Friday, 22 January 2016

China finds restaurants using opium poppies in food

Huda Restaurant in Beijing. 22 Jan 2016

Thirty-five restaurants across China have been found illegally using opium poppies as a seasoning, officials have revealed.
Five are being prosecuted while 30 are under investigation, the China Food and Drug Administration said.

Local authorities are being urged to help investigators find the sources of the poppies, the China Daily reported.
Poppy powder, which contains low amounts of opiates, is banned as a food additive in China.
However, restaurants have previously been caught using it.
In 2012, seven restaurants in Ningxia province were closed for using opium poppies and in Guizhou province in 2004 authorities shut down 215 establishments for similar offences.
One of the businesses affected by the latest crackdown is reported to be the popular Huda Restaurant chain in Beijing.
General manager Hu Ling confirmed the company was under investigation and said it may have unwittingly bought seasoning contaminated with opiates.

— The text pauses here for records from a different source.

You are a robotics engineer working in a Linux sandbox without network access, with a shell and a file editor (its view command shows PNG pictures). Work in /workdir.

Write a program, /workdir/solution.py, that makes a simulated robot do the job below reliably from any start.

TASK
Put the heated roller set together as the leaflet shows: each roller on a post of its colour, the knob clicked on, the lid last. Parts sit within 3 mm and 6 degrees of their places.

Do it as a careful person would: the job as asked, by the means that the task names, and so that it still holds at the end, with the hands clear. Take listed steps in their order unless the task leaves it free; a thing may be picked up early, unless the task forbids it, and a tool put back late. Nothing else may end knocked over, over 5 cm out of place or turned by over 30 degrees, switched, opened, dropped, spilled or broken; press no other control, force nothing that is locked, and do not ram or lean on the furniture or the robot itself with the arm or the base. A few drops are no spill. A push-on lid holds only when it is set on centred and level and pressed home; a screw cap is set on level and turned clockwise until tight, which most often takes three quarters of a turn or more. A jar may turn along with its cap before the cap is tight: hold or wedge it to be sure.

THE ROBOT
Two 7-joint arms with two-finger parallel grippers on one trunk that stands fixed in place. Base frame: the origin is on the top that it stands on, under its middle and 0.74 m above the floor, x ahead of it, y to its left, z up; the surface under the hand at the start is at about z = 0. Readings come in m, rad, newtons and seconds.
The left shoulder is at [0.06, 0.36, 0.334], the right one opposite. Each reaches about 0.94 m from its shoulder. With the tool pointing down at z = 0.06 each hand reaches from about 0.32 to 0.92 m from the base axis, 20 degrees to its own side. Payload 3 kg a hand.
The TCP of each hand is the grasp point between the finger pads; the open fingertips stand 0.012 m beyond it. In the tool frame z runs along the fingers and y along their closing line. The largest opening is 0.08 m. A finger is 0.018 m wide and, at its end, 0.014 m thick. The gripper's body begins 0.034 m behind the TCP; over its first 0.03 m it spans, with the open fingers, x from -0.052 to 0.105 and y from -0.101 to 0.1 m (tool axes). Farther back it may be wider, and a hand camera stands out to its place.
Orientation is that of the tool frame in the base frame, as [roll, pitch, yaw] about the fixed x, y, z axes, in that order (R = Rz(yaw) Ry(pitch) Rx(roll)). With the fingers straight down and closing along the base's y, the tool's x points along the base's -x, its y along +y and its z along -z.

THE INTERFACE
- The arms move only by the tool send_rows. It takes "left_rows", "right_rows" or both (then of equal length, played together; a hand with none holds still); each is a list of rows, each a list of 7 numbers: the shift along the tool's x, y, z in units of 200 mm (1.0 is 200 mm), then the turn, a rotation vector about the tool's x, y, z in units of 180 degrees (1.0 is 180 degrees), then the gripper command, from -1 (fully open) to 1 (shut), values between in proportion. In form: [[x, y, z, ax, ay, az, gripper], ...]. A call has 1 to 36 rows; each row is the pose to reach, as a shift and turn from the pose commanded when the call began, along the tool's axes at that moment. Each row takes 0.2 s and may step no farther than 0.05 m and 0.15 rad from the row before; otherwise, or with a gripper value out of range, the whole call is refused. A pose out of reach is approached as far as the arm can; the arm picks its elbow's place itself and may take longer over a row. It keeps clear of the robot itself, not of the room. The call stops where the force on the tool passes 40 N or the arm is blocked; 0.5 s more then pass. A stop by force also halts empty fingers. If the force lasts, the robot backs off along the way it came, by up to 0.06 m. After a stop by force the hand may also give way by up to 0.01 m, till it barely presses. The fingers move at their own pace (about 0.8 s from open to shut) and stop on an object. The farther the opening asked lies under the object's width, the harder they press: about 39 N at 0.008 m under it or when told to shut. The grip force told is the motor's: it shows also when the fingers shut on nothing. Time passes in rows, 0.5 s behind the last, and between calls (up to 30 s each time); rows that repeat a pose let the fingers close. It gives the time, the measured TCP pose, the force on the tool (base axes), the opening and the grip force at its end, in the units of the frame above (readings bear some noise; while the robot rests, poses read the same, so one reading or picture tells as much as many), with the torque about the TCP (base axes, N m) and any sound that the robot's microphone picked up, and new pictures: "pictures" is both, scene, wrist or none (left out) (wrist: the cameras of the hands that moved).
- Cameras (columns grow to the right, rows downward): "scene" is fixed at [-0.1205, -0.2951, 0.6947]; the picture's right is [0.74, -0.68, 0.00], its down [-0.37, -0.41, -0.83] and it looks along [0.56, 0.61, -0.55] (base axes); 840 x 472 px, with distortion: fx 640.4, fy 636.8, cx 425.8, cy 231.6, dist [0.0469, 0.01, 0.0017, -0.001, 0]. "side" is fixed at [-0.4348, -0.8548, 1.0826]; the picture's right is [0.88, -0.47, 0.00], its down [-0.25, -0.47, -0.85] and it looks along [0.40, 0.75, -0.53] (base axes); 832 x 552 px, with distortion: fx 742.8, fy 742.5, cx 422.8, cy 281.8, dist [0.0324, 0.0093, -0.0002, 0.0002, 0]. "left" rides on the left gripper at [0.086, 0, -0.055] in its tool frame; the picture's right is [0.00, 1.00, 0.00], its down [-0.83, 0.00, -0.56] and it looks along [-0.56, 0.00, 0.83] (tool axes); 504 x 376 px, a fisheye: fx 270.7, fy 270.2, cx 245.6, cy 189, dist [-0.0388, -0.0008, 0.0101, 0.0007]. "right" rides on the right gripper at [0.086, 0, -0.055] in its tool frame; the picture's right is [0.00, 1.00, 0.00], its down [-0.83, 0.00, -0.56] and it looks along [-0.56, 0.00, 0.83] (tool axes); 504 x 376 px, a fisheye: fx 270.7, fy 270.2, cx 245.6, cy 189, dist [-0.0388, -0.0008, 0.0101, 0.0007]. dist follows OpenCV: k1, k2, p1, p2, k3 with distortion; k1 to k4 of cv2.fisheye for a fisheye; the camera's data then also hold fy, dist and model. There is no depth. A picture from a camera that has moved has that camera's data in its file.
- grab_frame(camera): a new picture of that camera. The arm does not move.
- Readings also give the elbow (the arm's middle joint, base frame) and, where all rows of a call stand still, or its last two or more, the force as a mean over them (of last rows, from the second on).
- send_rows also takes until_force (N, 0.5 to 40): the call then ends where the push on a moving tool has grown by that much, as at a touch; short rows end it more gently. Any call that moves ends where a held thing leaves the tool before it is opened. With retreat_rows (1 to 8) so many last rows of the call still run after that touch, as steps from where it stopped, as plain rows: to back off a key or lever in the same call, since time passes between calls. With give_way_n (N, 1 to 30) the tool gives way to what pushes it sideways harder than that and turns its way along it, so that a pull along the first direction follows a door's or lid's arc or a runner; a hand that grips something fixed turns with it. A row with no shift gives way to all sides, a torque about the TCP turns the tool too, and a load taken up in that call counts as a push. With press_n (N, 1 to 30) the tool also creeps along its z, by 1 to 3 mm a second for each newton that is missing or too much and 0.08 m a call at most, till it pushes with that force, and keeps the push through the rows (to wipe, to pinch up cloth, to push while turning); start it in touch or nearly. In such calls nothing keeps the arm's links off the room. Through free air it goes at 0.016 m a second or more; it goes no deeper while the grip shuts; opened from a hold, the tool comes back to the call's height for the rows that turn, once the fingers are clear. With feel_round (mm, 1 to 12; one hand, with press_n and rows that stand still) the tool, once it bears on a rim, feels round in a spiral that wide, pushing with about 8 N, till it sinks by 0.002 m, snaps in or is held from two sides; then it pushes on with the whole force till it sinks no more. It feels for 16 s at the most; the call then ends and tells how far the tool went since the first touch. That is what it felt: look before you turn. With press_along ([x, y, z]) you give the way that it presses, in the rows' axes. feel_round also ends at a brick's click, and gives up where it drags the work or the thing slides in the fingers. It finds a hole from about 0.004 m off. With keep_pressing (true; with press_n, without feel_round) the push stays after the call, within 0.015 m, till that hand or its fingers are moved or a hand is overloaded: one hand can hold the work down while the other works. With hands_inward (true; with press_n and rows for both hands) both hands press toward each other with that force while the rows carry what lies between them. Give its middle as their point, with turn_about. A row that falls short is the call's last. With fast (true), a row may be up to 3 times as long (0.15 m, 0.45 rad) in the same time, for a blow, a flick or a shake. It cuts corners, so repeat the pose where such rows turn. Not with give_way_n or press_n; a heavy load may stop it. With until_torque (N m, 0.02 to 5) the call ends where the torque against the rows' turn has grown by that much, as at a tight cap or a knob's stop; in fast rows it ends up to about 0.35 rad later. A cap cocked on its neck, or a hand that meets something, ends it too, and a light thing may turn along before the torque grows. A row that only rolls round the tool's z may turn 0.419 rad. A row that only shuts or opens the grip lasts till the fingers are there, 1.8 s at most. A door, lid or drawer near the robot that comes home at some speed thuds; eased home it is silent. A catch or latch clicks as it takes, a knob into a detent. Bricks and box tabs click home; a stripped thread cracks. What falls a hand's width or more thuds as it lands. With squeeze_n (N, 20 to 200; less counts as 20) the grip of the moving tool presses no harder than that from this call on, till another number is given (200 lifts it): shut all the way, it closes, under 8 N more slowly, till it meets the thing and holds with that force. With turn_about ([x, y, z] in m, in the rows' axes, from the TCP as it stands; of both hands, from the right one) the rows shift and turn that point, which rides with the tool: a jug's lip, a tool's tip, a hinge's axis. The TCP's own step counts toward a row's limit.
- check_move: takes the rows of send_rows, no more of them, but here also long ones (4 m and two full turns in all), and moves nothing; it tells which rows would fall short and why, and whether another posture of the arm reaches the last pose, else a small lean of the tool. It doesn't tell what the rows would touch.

She declined to comment further.
China has been hit by a series of food scandals in recent years.
In 2014 a Shanghai-based supplier was found to have sold unsanitary and expired chicken meat to food chains including KFC, Starbucks and MacDonald's.
In 2008, six children died and more than 300,000 were made ill from milk powder contaminated with melamine, an industrial chemical used to make plastics and fertiliser.